Again, I think what you are trying to do is already available.
See
http://arxiv.org/PS_cache/cs/pdf/0503/0503073.pdf
Generally, the use of macsyma's top-level pattern matcher
(defrule, defmatch, tellsimp,...)
is plausible for defining rules for newly-defined functions,
and for picking out coefficients in a sum or product, e.g.
the coefficient of x^2.
It is not suitable for backtrack matching in which the intention
is to find, after some number of attempts, a way of matching
terms in a sum or product by some unguided heuristic.
If you want to write a program that looks at the summation
index, here i1, and then looks for repeated occurrences of
i1 in the summand, and then constructs a new summand, then
you can go write such a program. In your pattern indicated
below, you are looking for a product of EXACTLY TWO
items in the sum, d(i,j), f(i), where i= index of summation.
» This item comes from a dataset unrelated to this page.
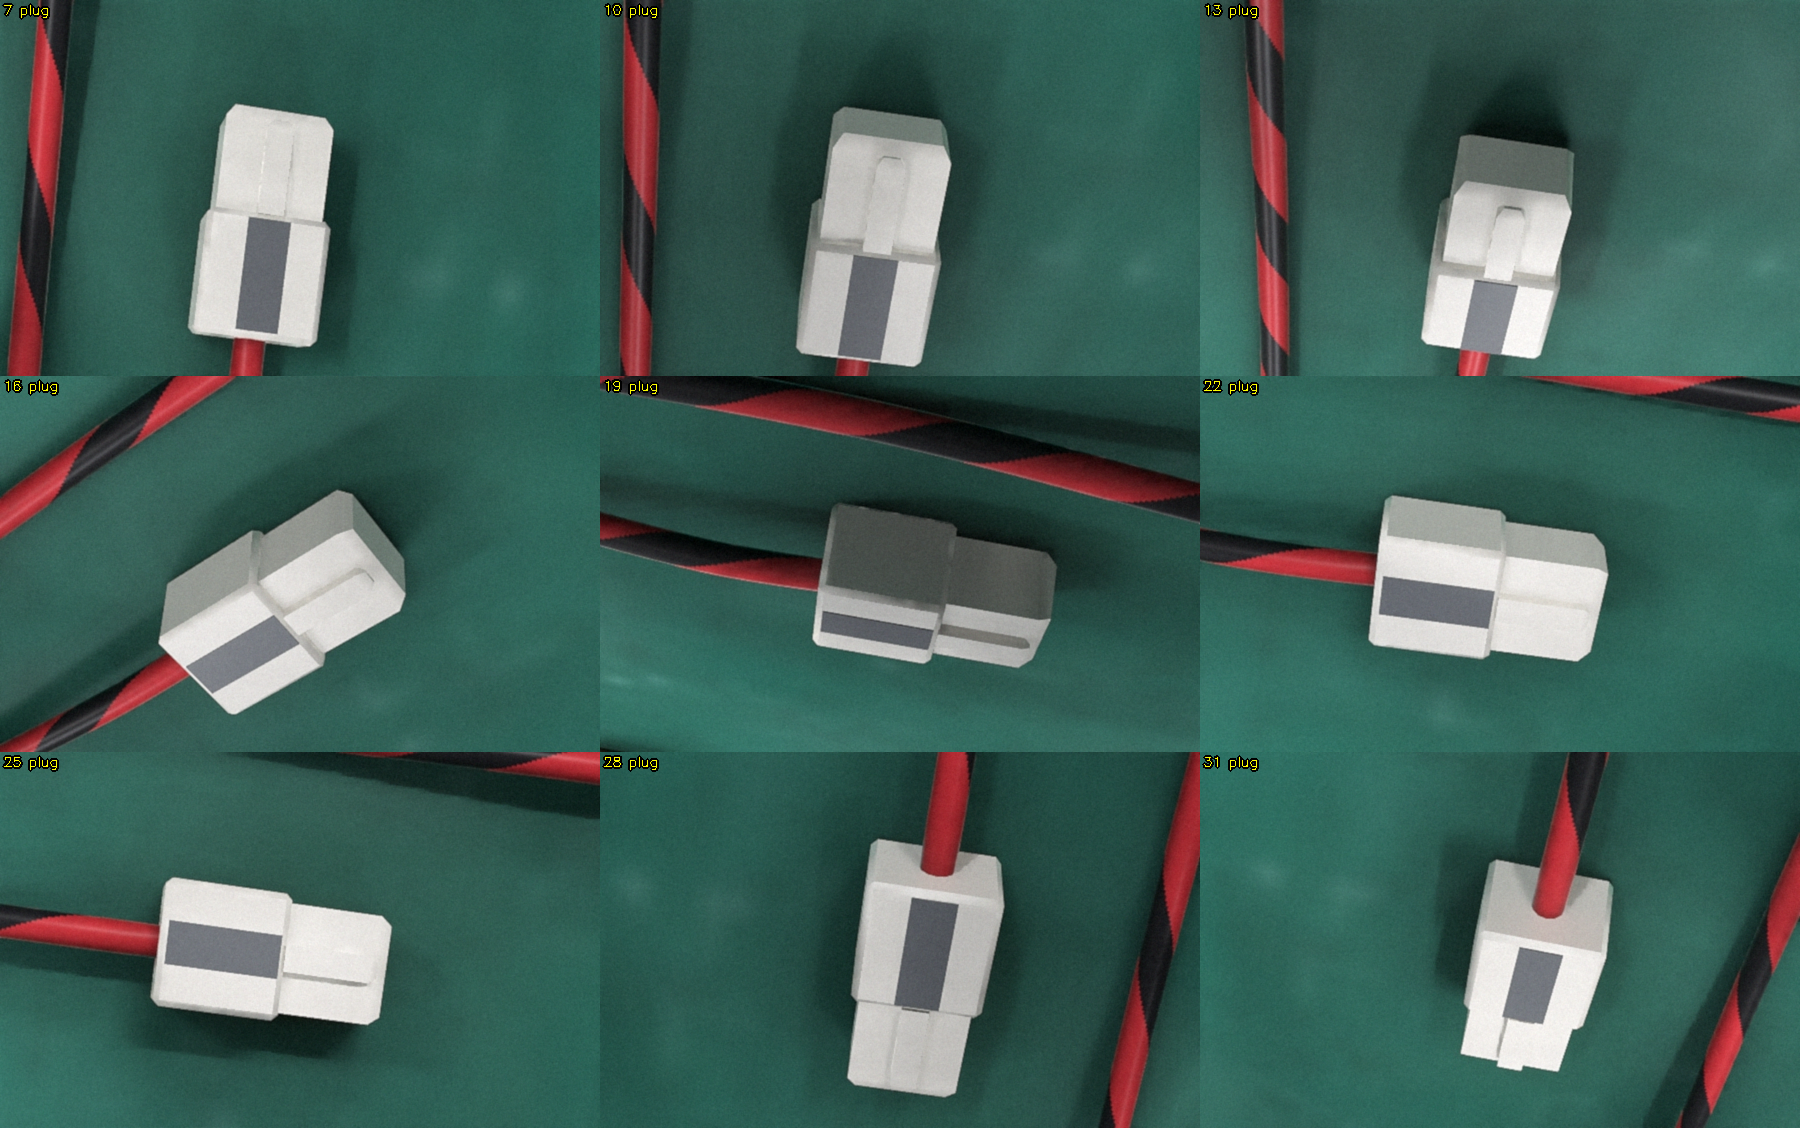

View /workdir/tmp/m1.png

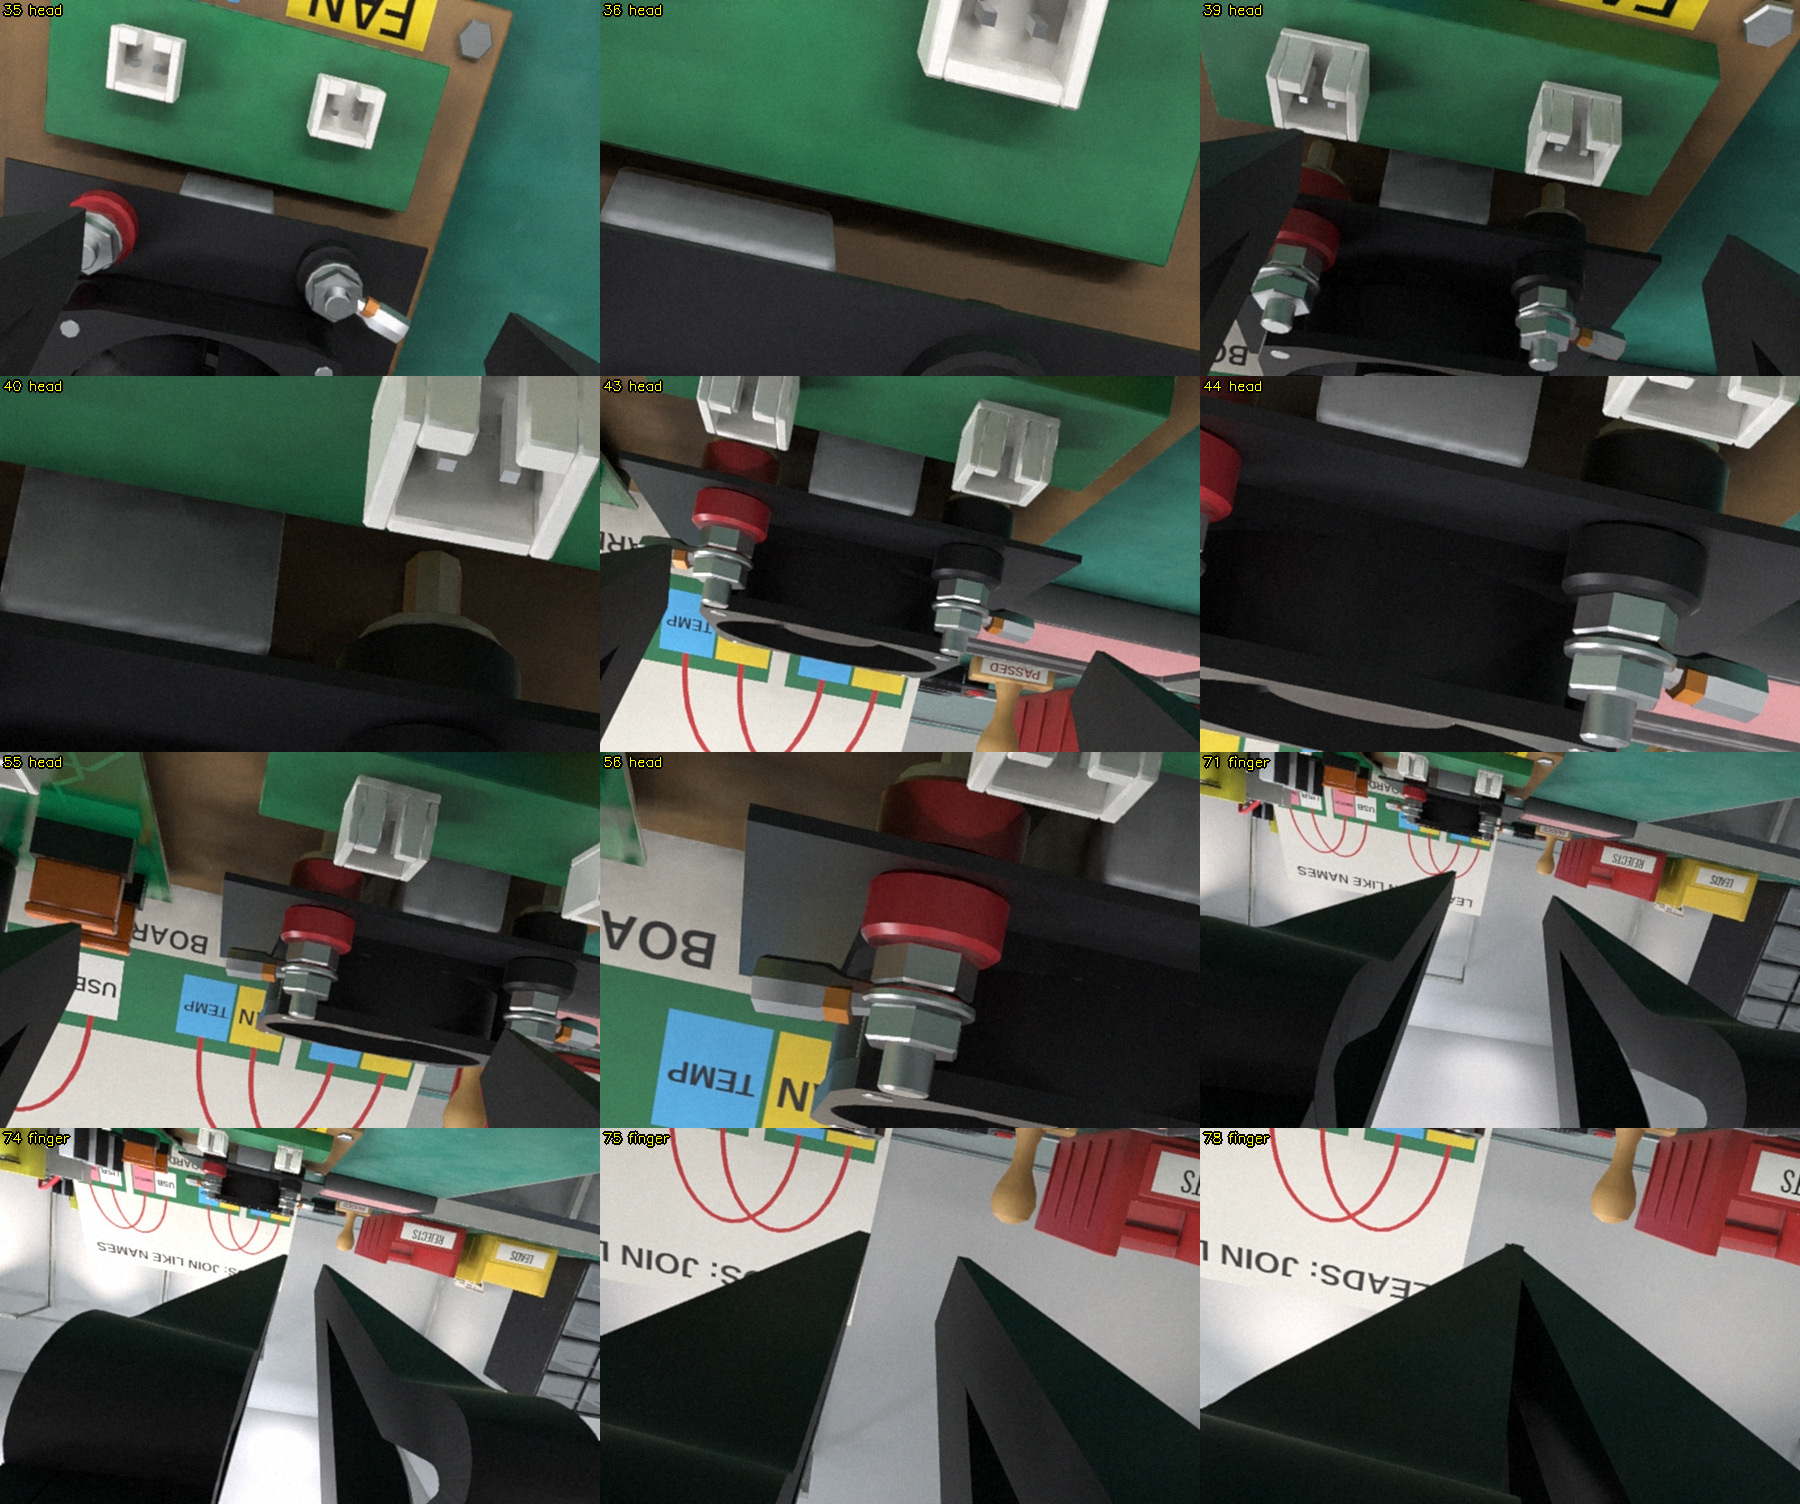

The pattern will NOT match any product of 3 or more terms.
Do NOT write a pattern with 3 terms: they will be either matched
or not in ONE PASS. If a different permutation of the terms
could match, the matching program WILL NOT look for it.
How to fix this? grab the summand. (You can do this with
pattern matching if you wish. ) Put each of the terms in
a list. Then iterate over the list looking for what you want.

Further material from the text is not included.